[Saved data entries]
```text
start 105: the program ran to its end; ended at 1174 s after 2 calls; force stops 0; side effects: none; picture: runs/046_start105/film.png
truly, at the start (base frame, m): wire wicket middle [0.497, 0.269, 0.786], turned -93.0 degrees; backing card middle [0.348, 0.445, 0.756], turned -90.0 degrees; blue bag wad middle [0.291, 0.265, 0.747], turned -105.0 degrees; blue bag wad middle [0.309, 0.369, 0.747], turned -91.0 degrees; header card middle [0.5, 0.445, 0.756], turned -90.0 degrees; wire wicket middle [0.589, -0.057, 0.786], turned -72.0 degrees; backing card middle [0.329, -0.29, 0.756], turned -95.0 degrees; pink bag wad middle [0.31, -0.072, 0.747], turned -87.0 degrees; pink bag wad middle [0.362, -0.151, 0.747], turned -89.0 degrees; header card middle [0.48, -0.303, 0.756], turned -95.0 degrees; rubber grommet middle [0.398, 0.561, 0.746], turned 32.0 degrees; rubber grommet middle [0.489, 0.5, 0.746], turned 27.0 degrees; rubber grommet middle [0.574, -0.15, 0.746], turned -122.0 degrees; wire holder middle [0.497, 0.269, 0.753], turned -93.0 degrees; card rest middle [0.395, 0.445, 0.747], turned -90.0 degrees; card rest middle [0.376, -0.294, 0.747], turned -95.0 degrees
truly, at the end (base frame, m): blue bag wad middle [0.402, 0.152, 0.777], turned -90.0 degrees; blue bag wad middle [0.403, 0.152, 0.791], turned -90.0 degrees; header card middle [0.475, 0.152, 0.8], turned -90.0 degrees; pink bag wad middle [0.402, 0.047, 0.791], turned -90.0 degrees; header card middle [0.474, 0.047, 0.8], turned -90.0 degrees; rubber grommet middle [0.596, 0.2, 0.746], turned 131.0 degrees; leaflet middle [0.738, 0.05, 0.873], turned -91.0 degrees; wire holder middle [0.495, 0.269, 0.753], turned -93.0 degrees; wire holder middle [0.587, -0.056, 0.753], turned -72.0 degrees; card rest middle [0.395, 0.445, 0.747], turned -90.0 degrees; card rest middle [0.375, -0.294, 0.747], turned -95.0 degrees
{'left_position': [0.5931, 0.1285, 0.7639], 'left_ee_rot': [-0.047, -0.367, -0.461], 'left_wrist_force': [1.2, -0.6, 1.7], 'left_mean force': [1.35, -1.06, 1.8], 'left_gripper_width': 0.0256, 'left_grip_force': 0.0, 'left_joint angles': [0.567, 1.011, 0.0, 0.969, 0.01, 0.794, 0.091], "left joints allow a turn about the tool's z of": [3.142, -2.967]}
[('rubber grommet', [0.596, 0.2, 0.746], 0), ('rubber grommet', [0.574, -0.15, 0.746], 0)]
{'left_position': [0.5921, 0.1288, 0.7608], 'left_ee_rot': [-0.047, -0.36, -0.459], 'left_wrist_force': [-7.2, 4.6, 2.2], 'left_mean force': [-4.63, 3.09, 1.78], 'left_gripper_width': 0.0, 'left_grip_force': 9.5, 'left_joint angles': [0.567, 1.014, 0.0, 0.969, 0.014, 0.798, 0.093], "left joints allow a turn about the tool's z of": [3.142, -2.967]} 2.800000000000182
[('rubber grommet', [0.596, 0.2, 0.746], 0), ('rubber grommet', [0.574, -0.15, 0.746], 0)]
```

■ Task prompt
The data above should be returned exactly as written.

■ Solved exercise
```text
start 105: the program ran to its end; ended at 1174 s after 2 calls; force stops 0; side effects: none; picture: runs/046_start105/film.png
truly, at the start (base frame, m): wire wicket middle [0.497, 0.269, 0.786], turned -93.0 degrees; backing card middle [0.348, 0.445, 0.756], turned -90.0 degrees; blue bag wad middle [0.291, 0.265, 0.747], turned -105.0 degrees; blue bag wad middle [0.309, 0.369, 0.747], turned -91.0 degrees; header card middle [0.5, 0.445, 0.756], turned -90.0 degrees; wire wicket middle [0.589, -0.057, 0.786], turned -72.0 degrees; backing card middle [0.329, -0.29, 0.756], turned -95.0 degrees; pink bag wad middle [0.31, -0.072, 0.747], turned -87.0 degrees; pink bag wad middle [0.362, -0.151, 0.747], turned -89.0 degrees; header card middle [0.48, -0.303, 0.756], turned -95.0 degrees; rubber grommet middle [0.398, 0.561, 0.746], turned 32.0 degrees; rubber grommet middle [0.489, 0.5, 0.746], turned 27.0 degrees; rubber grommet middle [0.574, -0.15, 0.746], turned -122.0 degrees; wire holder middle [0.497, 0.269, 0.753], turned -93.0 degrees; card rest middle [0.395, 0.445, 0.747], turned -90.0 degrees; card rest middle [0.376, -0.294, 0.747], turned -95.0 degrees
truly, at the end (base frame, m): blue bag wad middle [0.402, 0.152, 0.777], turned -90.0 degrees; blue bag wad middle [0.403, 0.152, 0.791], turned -90.0 degrees; header card middle [0.475, 0.152, 0.8], turned -90.0 degrees; pink bag wad middle [0.402, 0.047, 0.791], turned -90.0 degrees; header card middle [0.474, 0.047, 0.8], turned -90.0 degrees; rubber grommet middle [0.596, 0.2, 0.746], turned 131.0 degrees; leaflet middle [0.738, 0.05, 0.873], turned -91.0 degrees; wire holder middle [0.495, 0.269, 0.753], turned -93.0 degrees; wire holder middle [0.587, -0.056, 0.753], turned -72.0 degrees; card rest middle [0.395, 0.445, 0.747], turned -90.0 degrees; card rest middle [0.375, -0.294, 0.747], turned -95.0 degrees
{'left_position': [0.5931, 0.1285, 0.7639], 'left_ee_rot': [-0.047, -0.367, -0.461], 'left_wrist_force': [1.2, -0.6, 1.7], 'left_mean force': [1.35, -1.06, 1.8], 'left_gripper_width': 0.0256, 'left_grip_force': 0.0, 'left_joint angles': [0.567, 1.011, 0.0, 0.969, 0.01, 0.794, 0.091], "left joints allow a turn about the tool's z of": [3.142, -2.967]}
[('rubber grommet', [0.596, 0.2, 0.746], 0), ('rubber grommet', [0.574, -0.15, 0.746], 0)]
{'left_position': [0.5921, 0.1288, 0.7608], 'left_ee_rot': [-0.047, -0.36, -0.459], 'left_wrist_force': [-7.2, 4.6, 2.2], 'left_mean force': [-4.63, 3.09, 1.78], 'left_gripper_width': 0.0, 'left_grip_force': 9.5, 'left_joint angles': [0.567, 1.014, 0.0, 0.969, 0.014, 0.798, 0.093], "left joints allow a turn about the tool's z of": [3.142, -2.967]} 2.800000000000182
[('rubber grommet', [0.596, 0.2, 0.746], 0), ('rubber grommet', [0.574, -0.15, 0.746], 0)]
```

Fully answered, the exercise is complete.